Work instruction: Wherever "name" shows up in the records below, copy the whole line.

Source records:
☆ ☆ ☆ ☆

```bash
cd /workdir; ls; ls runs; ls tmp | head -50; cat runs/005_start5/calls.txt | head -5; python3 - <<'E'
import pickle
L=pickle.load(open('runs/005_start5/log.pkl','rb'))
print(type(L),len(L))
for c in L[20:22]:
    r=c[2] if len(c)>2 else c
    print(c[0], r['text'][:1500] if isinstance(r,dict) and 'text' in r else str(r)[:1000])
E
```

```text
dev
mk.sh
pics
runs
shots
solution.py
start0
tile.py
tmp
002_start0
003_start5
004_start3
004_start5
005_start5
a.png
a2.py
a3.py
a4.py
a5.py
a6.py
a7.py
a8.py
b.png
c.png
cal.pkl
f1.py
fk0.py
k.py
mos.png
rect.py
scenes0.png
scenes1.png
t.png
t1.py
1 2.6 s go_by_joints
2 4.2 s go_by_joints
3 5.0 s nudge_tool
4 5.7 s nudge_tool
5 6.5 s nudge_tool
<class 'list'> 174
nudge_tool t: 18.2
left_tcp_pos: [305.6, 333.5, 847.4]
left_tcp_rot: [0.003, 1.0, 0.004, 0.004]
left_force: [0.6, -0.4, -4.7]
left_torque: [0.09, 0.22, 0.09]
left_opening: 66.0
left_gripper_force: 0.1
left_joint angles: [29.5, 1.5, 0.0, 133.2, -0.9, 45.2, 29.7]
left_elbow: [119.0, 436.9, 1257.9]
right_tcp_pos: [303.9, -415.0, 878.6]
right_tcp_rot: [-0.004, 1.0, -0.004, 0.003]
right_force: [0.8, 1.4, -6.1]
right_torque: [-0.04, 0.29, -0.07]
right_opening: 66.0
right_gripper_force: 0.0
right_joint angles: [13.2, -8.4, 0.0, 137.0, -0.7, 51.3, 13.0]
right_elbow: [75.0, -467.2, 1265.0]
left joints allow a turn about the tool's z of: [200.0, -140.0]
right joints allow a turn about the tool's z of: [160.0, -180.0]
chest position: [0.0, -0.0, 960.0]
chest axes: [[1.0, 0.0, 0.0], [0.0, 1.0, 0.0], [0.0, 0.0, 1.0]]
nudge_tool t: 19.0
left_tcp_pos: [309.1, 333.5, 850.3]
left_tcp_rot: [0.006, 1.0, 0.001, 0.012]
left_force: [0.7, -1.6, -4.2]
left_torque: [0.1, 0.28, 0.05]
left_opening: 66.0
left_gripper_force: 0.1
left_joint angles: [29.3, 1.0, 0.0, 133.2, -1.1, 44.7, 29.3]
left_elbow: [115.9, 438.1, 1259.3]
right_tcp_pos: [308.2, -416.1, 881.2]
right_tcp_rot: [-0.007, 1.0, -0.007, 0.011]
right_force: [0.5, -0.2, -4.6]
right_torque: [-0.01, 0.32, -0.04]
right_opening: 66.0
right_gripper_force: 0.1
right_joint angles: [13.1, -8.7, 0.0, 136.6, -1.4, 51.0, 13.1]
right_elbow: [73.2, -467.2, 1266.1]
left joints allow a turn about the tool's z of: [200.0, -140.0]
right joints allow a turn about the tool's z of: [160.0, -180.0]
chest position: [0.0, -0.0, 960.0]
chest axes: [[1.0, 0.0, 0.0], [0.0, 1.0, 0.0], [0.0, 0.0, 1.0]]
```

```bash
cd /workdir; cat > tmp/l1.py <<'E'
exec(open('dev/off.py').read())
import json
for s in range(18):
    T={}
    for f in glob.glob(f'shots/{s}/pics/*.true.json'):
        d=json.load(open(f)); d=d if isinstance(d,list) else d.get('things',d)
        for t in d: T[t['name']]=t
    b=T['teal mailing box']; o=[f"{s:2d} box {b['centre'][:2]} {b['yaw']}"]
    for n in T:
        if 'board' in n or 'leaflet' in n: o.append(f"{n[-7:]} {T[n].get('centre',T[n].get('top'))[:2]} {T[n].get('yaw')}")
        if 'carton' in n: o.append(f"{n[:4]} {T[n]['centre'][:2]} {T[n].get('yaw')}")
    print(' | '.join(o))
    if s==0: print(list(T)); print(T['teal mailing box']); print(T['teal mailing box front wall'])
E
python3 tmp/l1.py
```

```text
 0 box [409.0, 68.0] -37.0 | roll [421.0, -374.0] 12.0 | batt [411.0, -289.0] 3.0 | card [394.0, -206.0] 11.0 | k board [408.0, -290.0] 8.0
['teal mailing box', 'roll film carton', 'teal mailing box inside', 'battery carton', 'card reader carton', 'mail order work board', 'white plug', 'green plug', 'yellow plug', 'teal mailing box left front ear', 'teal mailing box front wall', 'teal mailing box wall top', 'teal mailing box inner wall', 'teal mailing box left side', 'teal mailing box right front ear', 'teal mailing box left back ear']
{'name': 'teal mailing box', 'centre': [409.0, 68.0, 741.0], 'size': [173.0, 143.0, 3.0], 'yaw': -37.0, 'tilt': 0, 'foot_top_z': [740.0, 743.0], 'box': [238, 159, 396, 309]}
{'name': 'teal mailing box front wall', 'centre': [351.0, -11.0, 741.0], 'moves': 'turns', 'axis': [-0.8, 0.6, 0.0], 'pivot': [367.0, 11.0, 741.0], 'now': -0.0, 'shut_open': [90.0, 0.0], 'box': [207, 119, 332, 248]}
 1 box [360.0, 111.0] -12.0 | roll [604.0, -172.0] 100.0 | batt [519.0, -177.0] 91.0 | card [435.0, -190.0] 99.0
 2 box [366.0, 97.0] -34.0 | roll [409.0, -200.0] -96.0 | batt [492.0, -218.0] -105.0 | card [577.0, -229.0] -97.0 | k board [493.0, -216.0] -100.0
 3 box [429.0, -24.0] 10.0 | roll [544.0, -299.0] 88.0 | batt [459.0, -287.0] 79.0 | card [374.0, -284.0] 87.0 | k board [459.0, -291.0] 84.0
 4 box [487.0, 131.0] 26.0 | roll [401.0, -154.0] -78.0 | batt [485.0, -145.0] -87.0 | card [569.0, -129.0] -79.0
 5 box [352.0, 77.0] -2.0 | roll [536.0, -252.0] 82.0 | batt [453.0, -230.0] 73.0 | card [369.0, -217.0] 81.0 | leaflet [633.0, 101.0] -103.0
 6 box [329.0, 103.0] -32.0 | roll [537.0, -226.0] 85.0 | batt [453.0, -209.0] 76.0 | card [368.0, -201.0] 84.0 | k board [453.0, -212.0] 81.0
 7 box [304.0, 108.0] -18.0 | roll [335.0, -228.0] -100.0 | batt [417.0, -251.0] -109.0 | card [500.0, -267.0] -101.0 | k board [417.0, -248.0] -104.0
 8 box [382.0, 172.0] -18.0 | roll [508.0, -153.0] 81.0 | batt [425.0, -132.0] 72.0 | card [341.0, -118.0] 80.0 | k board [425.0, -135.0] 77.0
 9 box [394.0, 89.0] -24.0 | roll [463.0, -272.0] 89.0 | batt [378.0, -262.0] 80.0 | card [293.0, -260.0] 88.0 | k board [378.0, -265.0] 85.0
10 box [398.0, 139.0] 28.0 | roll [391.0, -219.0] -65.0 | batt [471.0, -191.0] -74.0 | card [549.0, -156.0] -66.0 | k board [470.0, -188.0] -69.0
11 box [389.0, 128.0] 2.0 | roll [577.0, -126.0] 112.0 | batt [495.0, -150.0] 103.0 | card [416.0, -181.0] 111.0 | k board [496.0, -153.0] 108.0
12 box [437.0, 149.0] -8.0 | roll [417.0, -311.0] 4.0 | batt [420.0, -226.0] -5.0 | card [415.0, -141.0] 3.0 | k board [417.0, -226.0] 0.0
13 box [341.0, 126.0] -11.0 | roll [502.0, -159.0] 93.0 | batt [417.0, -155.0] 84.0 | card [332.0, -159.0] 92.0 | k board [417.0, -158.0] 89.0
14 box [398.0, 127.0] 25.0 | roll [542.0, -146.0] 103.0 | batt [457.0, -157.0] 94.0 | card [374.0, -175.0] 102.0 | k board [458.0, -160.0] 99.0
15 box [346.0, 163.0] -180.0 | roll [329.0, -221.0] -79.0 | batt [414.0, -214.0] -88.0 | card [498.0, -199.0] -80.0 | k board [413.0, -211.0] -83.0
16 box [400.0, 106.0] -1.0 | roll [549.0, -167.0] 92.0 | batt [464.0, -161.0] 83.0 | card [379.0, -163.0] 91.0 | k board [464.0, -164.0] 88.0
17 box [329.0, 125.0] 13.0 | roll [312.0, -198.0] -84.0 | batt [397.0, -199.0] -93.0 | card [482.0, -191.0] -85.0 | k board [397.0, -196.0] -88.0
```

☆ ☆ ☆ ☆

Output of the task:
        for t in d: T[t['name']]=t
{'name': 'teal mailing box', 'centre': [409.0, 68.0, 741.0], 'size': [173.0, 143.0, 3.0], 'yaw': -37.0, 'tilt': 0, 'foot_top_z': [740.0, 743.0], 'box': [238, 159, 396, 309]}
{'name': 'teal mailing box front wall', 'centre': [351.0, -11.0, 741.0], 'moves': 'turns', 'axis': [-0.8, 0.6, 0.0], 'pivot': [367.0, 11.0, 741.0], 'now': -0.0, 'shut_open': [90.0, 0.0], 'box': [207, 119, 332, 248]}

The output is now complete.